Corporate Governance System
Overview of the Corporate Governance System and Reasons for its Adoption
The GROUP has an Audit and Supervisory Committee governance structure and seeks to continually increase its corporate value by ensuring management transparency and fairness, and strengthening the supervisory functions. The GROUP also adopts the Corporate Officer system, separating the supervisory functions (Directors) and the business execution functions (Corporate Officers), with the intention of accelerating decision-making.
The GROUP has established a Nomination and Compensation Committee as an optional advisory body to ensure fairness, transparency and objectivity in the procedures for the nomination and compensation of the Directors and enhance corporate governance.
Board of Directors
The GROUP believes that the important roles and responsibilities of the Board of Directors are to determine the direction of strategies and the allocation of management resources and audit and supervise business execution by the Corporate Officers. The Board of Directors discusses and formulates the GROUP’s annual plan, medium-term management plan, management strategies and management plans and strives to strengthen the monitoring of business execution. Through this, the GROUP aims to continuously enhance corporate value in the medium and long terms to benefit all stakeholders.
To enable sufficient discussions and to accelerate decision-making, the Articles of Incorporation stipulate that the GROUP shall have no more than ten (10) Directors, excluding Directors who are Audit and Supervisory Committee Members, and no more than five (5) Directors who are Audit and Supervisory Committee Members. The Company’s Board of Directors consists of 10 Directors (three of whom are Audit and Supervisory Committee Members), including four Outside Directors (two of whom are Audit and Supervisory Committee Members). Consequently, Outside Directors account for more than one third of the total number of Directors, and the majority of the Audit and Supervisory Committee are Outside Directors.

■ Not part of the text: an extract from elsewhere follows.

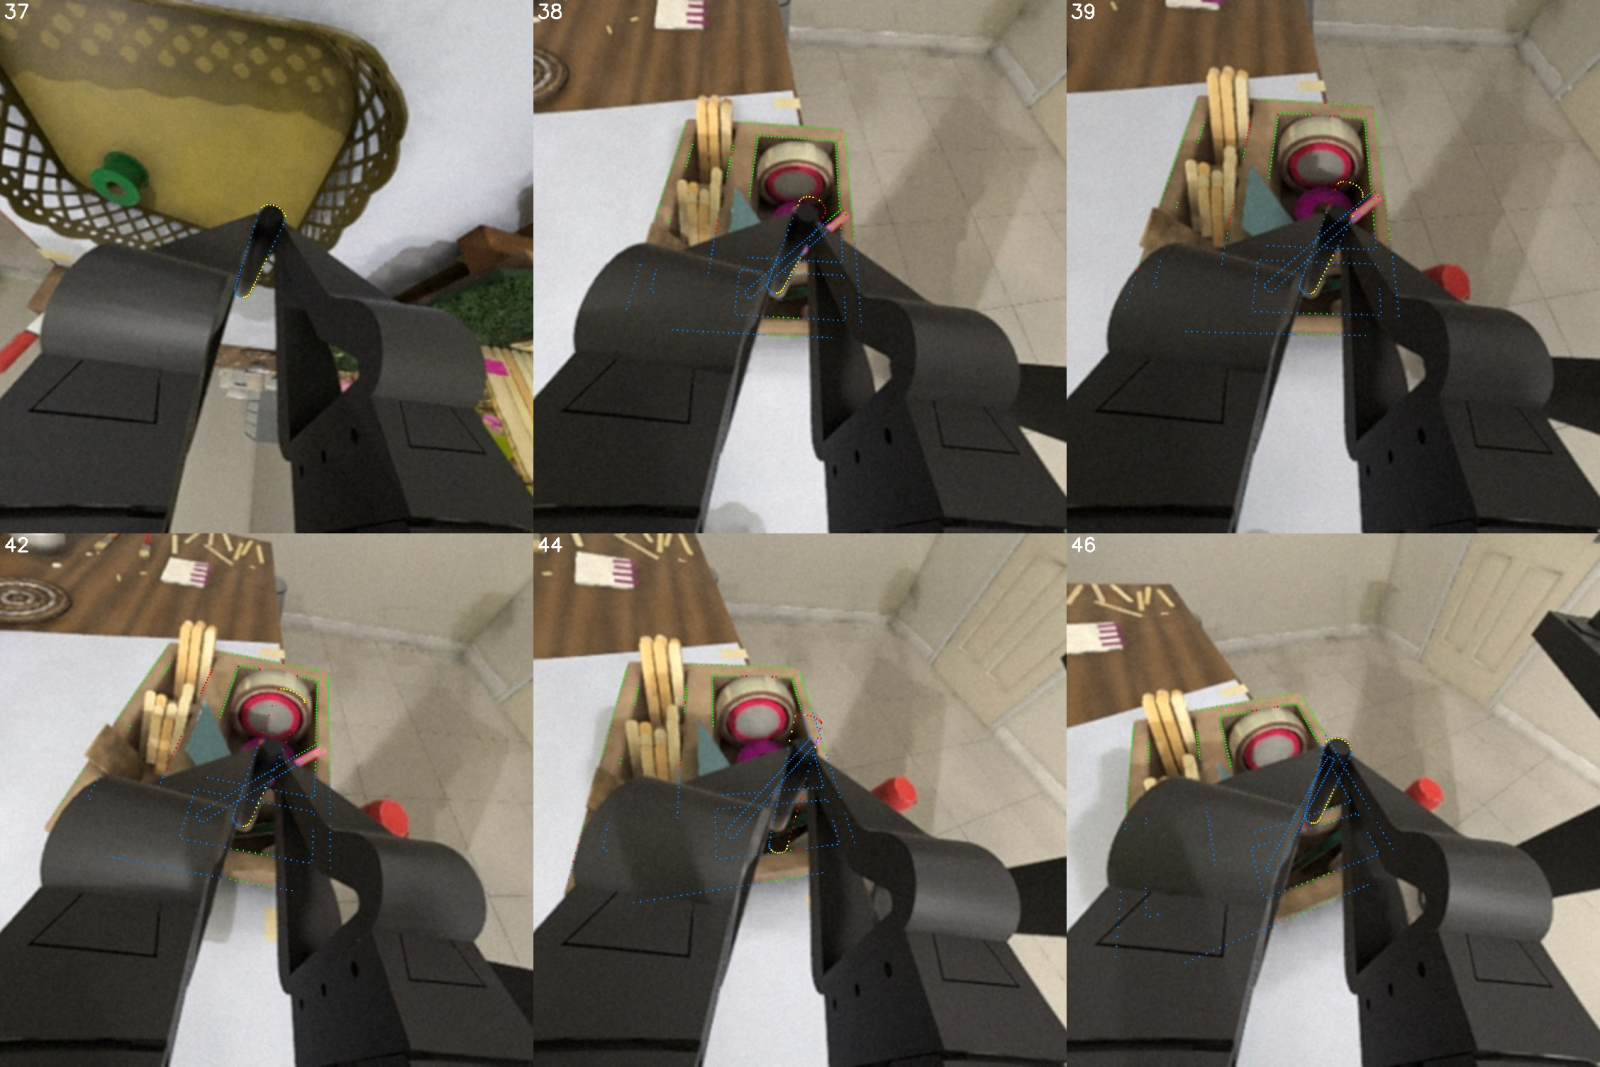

The GROUP appoints individuals who understand and can implement the GROUP philosophy, have a good personality and extensive knowledge and can fulfill their responsibilities as Directors.
The Nomination and Compensation Committee, a committee consisting of the Representative Director and Outside Directors and chaired by an Outside Director that has been established to increase fairness, transparency and objectivity in the decision-making process at the Board of Directors and enhance the corporate governance system, discusses the appointment of Directors proposed by the Board of Directors and submits recommendations. The Board of Directors, the members of which include Outside Directors, decides on an agenda item about the appointment of Directors based on the recommendations of the committee. The reasons for the proposed appointment of Directors are included in the notice of a shareholders’ meeting and are posted on the website.
Audit and Supervisory Committee
The Audit and Supervisory Committee audits compliance with laws and regulations, the Articles of Incorporation and internal rules and regulations by the Directors, Corporate Officers, or employees at the Company and GROUP companies.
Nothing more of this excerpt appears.